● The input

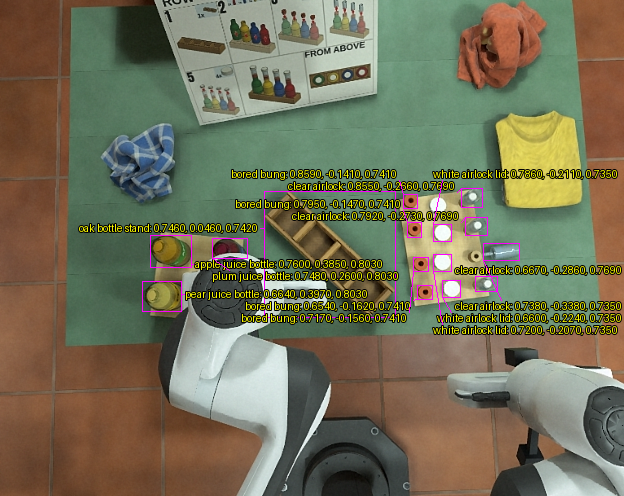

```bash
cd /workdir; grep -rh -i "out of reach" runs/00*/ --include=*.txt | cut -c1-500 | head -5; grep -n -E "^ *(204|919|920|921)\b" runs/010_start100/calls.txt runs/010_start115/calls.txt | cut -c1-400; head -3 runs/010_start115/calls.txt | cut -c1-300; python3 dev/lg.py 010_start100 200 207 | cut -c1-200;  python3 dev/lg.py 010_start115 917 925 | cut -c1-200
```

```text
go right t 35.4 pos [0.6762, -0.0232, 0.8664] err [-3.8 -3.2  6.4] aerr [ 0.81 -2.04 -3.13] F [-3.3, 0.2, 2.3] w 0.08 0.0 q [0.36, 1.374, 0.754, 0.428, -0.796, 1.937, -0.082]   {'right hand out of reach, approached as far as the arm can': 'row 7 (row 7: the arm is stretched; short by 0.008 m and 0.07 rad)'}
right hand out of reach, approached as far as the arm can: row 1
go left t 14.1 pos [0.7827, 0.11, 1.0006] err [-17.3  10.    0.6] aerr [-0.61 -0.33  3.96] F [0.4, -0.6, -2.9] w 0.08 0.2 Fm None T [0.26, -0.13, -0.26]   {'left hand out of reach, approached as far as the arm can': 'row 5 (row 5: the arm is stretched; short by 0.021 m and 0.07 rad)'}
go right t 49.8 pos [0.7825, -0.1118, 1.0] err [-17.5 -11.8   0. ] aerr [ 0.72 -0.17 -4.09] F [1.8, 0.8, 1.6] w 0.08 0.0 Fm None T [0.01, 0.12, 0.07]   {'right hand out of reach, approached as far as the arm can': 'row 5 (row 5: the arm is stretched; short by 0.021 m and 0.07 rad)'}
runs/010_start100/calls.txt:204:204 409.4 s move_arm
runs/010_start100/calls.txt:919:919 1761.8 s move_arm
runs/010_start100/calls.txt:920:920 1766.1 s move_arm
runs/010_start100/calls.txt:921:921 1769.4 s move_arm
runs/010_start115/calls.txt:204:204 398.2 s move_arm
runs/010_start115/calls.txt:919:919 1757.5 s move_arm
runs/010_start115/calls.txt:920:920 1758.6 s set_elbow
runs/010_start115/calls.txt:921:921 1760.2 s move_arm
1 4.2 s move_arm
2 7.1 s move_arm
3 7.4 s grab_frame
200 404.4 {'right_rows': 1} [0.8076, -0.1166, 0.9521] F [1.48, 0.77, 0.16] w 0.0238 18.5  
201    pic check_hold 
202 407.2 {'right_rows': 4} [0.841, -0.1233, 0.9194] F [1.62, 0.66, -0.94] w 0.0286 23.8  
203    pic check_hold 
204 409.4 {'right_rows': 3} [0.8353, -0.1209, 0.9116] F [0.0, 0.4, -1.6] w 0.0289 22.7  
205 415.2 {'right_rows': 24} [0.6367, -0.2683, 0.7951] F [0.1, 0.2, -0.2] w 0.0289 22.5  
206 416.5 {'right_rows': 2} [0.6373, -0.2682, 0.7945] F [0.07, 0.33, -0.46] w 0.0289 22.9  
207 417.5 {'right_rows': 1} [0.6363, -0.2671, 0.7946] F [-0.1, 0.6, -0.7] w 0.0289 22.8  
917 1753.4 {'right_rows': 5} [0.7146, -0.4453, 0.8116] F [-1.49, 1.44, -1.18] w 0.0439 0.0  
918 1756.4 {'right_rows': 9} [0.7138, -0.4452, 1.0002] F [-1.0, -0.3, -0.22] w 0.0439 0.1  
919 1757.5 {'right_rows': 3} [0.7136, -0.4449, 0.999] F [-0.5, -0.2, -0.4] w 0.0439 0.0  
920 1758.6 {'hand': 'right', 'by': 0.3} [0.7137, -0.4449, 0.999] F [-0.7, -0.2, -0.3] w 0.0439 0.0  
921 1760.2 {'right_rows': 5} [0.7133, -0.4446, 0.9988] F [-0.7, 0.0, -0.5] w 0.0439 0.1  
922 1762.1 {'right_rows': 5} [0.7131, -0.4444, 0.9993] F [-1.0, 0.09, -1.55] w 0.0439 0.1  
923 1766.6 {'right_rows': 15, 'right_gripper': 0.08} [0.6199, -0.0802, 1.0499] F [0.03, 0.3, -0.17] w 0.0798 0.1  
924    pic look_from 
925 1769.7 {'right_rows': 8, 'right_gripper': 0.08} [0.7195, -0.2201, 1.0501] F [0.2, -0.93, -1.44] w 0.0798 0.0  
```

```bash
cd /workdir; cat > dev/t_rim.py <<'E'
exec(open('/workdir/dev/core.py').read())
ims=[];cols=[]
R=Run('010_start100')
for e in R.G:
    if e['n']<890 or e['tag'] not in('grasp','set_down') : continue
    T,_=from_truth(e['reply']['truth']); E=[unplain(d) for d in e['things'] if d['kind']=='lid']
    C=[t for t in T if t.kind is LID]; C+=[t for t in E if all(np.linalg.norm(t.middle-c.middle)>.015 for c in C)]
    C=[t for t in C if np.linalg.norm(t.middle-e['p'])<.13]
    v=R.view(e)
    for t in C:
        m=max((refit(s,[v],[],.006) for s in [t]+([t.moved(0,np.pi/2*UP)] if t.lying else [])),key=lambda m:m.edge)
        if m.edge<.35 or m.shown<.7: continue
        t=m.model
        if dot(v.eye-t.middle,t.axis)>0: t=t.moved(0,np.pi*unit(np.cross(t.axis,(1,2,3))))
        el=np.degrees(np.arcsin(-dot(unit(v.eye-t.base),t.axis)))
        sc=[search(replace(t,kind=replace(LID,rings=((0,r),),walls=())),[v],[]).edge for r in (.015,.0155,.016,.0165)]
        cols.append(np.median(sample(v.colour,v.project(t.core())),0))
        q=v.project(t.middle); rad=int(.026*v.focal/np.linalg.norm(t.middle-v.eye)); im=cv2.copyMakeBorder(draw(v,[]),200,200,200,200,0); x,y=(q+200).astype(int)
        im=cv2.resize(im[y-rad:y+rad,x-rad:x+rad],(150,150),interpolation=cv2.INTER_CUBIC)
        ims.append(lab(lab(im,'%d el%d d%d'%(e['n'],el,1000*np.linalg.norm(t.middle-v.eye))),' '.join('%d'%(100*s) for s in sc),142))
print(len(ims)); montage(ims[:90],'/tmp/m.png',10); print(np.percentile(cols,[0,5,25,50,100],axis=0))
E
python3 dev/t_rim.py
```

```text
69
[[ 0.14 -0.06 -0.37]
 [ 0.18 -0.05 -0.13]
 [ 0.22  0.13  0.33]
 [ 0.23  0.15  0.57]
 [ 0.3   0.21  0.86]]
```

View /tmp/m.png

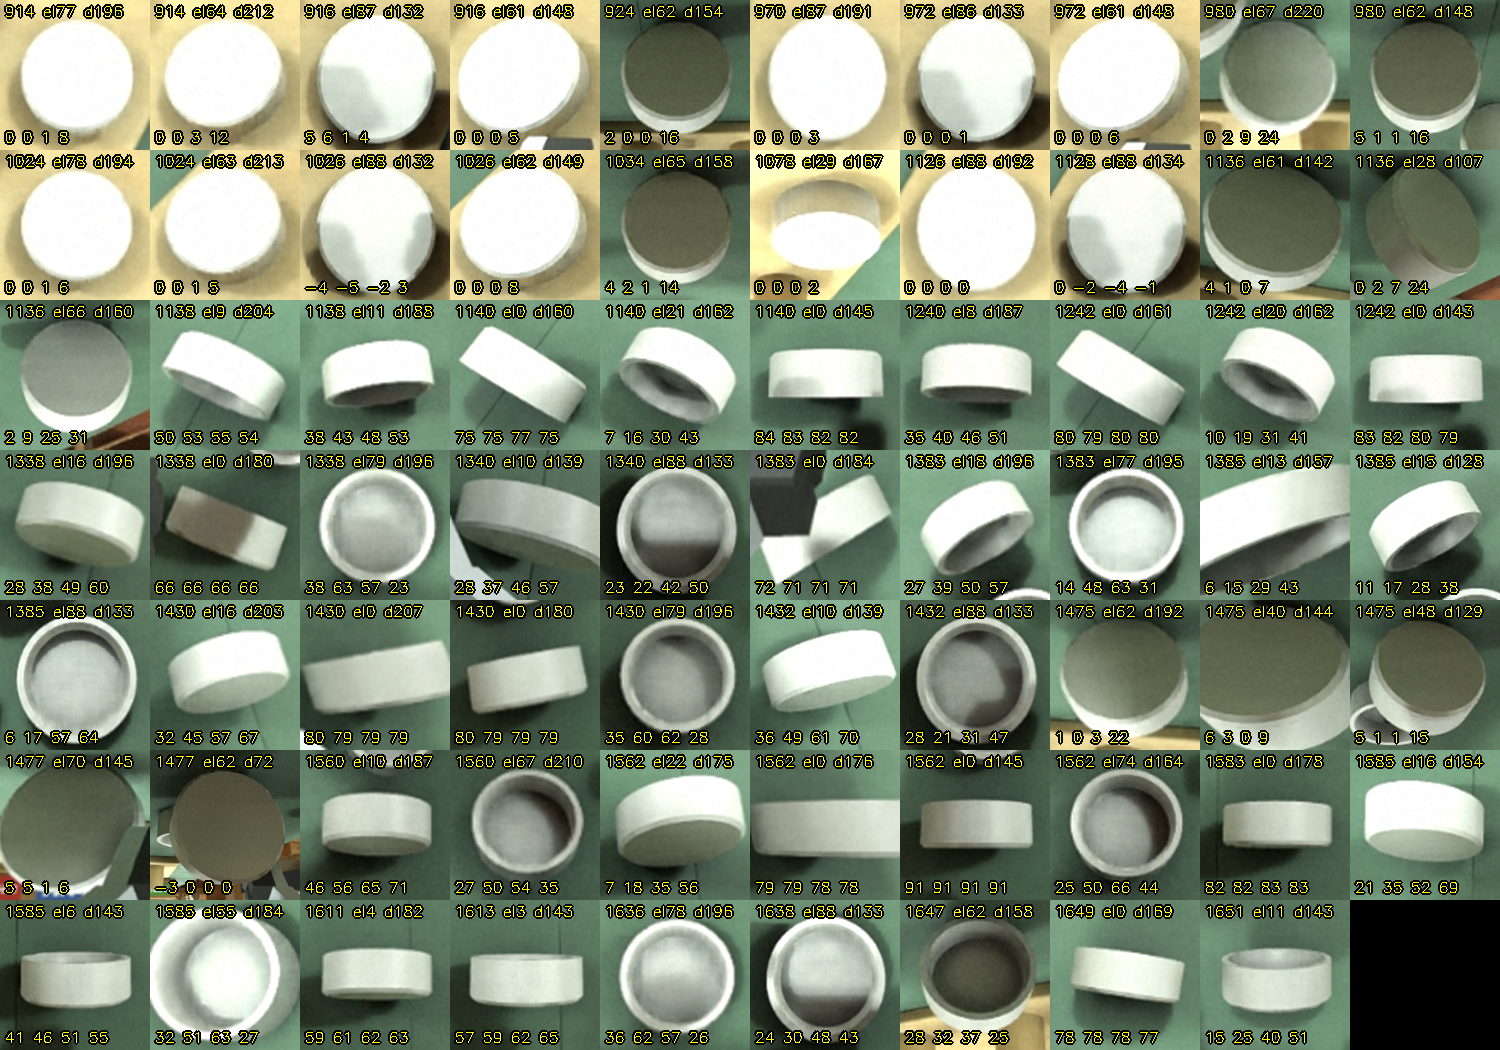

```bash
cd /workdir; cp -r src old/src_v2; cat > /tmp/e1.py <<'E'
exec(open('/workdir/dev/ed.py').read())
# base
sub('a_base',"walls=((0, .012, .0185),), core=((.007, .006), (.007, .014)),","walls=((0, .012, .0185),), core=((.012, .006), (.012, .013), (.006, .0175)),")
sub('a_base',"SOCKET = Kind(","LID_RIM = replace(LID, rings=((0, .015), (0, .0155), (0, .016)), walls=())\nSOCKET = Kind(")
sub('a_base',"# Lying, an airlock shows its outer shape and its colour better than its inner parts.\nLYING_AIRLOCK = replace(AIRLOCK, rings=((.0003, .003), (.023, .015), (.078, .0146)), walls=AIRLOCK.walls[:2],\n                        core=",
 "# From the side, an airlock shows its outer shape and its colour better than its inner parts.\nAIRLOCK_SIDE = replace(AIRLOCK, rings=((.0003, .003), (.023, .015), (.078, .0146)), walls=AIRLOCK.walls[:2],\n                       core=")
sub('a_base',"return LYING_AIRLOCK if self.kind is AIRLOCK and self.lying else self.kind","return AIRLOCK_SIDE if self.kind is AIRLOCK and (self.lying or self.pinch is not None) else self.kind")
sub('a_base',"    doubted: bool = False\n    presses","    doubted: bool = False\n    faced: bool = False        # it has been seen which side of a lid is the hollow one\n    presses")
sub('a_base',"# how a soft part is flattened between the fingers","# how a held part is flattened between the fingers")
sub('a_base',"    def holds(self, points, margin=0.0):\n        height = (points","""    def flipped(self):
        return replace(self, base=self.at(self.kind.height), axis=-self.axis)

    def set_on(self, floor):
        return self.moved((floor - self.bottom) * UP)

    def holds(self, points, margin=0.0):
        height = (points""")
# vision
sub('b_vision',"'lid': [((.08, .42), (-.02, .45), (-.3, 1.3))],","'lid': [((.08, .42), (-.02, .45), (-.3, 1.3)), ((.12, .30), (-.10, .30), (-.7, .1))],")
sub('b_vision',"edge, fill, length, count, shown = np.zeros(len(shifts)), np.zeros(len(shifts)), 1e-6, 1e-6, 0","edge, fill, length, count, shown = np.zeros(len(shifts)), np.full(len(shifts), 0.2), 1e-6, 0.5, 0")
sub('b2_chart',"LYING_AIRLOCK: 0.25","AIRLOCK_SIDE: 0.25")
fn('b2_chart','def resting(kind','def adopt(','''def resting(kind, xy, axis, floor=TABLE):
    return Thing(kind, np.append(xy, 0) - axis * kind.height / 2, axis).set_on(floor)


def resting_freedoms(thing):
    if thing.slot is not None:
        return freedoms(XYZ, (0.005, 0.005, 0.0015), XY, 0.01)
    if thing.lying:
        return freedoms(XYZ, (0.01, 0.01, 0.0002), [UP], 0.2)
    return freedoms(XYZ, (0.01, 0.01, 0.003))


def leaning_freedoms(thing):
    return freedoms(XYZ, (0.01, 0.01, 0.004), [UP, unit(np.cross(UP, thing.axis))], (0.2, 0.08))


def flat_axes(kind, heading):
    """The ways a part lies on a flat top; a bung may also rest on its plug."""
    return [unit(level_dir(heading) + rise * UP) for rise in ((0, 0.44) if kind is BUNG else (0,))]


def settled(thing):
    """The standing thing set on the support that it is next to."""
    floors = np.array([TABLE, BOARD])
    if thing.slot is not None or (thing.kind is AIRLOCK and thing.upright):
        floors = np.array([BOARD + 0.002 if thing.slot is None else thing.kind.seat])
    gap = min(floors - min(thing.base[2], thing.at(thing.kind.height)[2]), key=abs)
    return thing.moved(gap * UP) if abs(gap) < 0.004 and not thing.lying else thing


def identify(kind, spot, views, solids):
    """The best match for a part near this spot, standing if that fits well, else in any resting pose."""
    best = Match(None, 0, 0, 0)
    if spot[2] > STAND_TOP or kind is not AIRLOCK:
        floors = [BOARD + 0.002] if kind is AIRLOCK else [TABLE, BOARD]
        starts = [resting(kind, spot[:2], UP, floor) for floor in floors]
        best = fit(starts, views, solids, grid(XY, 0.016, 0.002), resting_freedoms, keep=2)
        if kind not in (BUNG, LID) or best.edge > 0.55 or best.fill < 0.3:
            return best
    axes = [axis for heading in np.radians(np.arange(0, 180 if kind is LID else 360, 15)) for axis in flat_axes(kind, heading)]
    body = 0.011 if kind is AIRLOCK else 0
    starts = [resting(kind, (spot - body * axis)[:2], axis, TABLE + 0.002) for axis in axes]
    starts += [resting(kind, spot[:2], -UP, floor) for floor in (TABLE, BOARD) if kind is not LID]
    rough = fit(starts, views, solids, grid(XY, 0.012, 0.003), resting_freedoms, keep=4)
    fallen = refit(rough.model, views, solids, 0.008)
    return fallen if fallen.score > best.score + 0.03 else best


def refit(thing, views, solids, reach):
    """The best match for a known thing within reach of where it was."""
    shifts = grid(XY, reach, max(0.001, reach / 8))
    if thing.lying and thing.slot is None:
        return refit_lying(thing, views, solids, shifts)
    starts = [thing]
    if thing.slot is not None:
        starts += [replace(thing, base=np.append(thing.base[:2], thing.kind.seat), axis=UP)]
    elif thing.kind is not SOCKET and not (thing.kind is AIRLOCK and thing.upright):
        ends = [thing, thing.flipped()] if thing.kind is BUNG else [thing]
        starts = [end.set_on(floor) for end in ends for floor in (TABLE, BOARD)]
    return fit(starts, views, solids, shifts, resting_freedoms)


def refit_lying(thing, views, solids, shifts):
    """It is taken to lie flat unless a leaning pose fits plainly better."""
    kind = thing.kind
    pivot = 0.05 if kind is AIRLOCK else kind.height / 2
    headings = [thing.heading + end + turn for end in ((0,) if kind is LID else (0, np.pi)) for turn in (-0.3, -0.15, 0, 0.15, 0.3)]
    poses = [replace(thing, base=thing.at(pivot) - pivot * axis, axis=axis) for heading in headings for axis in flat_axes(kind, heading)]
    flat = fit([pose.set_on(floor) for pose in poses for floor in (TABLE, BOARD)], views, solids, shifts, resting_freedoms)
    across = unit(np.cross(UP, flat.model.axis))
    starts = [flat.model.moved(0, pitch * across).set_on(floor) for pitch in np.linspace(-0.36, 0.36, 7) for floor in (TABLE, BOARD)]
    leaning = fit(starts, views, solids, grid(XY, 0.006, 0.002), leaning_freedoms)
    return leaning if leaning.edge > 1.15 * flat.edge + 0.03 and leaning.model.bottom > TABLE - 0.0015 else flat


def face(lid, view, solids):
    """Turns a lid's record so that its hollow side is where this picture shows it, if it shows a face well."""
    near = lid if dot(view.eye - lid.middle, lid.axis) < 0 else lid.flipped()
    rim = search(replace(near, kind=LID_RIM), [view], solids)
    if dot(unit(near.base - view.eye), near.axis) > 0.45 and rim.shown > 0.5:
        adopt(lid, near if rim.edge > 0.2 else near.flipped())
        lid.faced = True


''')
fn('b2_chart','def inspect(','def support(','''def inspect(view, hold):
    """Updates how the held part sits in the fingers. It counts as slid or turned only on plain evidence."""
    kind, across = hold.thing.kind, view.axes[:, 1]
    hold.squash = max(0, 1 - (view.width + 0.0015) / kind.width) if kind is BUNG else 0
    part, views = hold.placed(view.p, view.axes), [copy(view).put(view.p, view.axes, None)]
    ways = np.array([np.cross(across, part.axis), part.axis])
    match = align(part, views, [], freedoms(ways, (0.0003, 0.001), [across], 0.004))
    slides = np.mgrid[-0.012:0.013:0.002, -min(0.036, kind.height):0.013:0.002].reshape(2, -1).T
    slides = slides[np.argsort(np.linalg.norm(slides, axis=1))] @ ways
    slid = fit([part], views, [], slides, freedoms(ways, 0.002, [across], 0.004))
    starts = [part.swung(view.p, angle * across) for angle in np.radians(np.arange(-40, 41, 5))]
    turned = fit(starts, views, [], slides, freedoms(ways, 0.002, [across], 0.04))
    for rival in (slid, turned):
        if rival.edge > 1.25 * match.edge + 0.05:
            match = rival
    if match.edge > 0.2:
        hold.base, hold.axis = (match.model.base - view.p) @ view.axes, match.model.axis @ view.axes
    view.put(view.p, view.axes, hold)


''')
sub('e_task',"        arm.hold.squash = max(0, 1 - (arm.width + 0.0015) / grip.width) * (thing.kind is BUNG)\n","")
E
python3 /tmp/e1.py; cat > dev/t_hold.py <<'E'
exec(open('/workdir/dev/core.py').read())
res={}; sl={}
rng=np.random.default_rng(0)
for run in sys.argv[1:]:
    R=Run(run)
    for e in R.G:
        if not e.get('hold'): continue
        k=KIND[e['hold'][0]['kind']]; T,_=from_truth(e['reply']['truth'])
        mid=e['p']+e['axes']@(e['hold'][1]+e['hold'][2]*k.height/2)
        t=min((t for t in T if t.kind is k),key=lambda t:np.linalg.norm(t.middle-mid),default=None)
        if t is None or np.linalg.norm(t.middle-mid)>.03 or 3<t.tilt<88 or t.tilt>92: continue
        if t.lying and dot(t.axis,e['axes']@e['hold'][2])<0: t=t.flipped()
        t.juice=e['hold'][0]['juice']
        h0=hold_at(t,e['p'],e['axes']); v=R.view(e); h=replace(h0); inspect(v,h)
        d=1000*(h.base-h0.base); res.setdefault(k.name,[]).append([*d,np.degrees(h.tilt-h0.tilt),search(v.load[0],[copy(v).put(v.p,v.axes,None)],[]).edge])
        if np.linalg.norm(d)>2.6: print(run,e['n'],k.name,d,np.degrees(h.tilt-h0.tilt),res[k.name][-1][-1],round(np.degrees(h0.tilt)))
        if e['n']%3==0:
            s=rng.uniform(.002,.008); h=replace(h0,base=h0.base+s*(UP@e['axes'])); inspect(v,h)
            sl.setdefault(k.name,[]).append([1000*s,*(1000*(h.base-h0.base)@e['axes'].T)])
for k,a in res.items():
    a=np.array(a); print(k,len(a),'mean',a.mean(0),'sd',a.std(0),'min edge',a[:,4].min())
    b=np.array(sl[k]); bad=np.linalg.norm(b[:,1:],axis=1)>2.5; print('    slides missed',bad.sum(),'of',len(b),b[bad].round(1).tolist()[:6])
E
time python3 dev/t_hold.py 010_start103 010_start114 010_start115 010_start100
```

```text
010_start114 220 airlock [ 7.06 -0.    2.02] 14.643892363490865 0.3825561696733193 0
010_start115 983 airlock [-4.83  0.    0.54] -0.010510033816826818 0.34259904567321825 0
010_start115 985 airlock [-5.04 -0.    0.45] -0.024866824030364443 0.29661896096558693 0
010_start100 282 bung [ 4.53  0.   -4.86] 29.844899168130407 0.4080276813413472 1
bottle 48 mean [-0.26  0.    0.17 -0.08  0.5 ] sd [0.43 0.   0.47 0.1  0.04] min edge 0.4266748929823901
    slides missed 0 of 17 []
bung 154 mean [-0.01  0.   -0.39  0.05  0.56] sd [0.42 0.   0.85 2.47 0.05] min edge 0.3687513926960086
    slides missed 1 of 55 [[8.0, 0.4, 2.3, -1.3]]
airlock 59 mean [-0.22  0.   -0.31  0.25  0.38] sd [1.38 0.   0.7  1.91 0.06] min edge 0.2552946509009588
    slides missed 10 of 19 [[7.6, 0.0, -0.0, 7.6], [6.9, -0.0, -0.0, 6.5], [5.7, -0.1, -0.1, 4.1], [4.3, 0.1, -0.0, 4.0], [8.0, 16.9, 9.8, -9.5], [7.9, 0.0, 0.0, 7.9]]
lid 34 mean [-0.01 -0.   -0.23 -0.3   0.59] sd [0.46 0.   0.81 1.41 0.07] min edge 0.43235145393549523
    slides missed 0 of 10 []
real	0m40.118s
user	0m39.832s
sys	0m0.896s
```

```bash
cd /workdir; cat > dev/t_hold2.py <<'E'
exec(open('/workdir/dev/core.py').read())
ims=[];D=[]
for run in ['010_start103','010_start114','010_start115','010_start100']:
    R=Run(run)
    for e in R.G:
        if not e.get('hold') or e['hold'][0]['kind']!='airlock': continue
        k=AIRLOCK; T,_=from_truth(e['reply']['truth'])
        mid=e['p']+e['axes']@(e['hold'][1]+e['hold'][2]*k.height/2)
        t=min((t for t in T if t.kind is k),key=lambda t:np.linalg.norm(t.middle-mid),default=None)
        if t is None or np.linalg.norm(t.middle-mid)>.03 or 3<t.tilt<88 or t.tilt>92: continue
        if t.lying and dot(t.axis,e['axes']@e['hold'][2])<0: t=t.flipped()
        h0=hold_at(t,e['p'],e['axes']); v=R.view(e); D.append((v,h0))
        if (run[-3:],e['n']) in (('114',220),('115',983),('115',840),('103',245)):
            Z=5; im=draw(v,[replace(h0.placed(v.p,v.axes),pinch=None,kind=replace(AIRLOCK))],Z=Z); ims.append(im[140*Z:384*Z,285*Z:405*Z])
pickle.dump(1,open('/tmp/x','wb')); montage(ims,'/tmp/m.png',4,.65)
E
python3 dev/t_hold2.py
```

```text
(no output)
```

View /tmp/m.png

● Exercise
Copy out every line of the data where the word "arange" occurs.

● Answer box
    axes = [axis for heading in np.radians(np.arange(0, 180 if kind is LID else 360, 15)) for axis in flat_axes(kind, heading)]
    starts = [part.swung(view.p, angle * across) for angle in np.radians(np.arange(-40, 41, 5))]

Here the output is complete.